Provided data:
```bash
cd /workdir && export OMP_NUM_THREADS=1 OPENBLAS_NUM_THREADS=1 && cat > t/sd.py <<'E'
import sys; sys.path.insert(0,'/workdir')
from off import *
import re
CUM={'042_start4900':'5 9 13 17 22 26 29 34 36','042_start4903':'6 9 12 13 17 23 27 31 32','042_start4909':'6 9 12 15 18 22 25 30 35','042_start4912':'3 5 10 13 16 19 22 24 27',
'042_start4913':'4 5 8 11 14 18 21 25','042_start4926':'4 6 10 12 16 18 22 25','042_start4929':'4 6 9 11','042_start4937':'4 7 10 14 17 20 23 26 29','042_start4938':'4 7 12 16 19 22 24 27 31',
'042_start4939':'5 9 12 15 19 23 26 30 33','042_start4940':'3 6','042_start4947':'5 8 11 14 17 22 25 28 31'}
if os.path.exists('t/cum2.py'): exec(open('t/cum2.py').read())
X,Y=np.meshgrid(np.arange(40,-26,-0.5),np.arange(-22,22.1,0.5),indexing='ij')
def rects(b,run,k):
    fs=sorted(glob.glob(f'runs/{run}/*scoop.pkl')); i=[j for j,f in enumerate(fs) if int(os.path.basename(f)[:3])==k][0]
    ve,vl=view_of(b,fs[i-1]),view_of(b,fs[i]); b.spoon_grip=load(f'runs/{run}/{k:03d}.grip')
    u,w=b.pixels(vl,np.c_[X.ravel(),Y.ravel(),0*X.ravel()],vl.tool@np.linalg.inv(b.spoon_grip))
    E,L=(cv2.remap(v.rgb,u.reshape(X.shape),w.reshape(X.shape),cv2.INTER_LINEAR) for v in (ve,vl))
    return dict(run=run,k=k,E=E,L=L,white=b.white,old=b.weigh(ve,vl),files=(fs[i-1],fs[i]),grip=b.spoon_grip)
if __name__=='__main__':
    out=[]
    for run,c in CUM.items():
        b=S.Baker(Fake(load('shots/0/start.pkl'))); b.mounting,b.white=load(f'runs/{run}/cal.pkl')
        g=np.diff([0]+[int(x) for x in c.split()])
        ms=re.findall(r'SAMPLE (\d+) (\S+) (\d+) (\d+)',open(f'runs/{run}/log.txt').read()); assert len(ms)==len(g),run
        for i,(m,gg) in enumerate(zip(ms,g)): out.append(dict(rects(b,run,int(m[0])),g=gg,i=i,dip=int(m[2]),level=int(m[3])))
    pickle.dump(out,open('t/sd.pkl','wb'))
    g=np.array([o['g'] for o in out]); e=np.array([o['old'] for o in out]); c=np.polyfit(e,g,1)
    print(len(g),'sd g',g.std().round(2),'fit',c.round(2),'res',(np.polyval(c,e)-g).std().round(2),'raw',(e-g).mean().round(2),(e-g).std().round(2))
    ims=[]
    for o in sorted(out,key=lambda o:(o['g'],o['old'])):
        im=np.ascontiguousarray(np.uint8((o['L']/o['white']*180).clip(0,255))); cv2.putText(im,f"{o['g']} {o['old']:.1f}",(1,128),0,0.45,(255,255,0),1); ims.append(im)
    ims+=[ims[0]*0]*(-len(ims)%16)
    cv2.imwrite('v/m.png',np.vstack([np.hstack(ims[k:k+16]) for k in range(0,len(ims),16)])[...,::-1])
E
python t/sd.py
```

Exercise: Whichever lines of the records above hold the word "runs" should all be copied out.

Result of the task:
    fs=sorted(glob.glob(f'runs/{run}/*scoop.pkl')); i=[j for j,f in enumerate(fs) if int(os.path.basename(f)[:3])==k][0]
    ve,vl=view_of(b,fs[i-1]),view_of(b,fs[i]); b.spoon_grip=load(f'runs/{run}/{k:03d}.grip')
        b=S.Baker(Fake(load('shots/0/start.pkl'))); b.mounting,b.white=load(f'runs/{run}/cal.pkl')
        ms=re.findall(r'SAMPLE (\d+) (\S+) (\d+) (\d+)',open(f'runs/{run}/log.txt').read()); assert len(ms)==len(g),run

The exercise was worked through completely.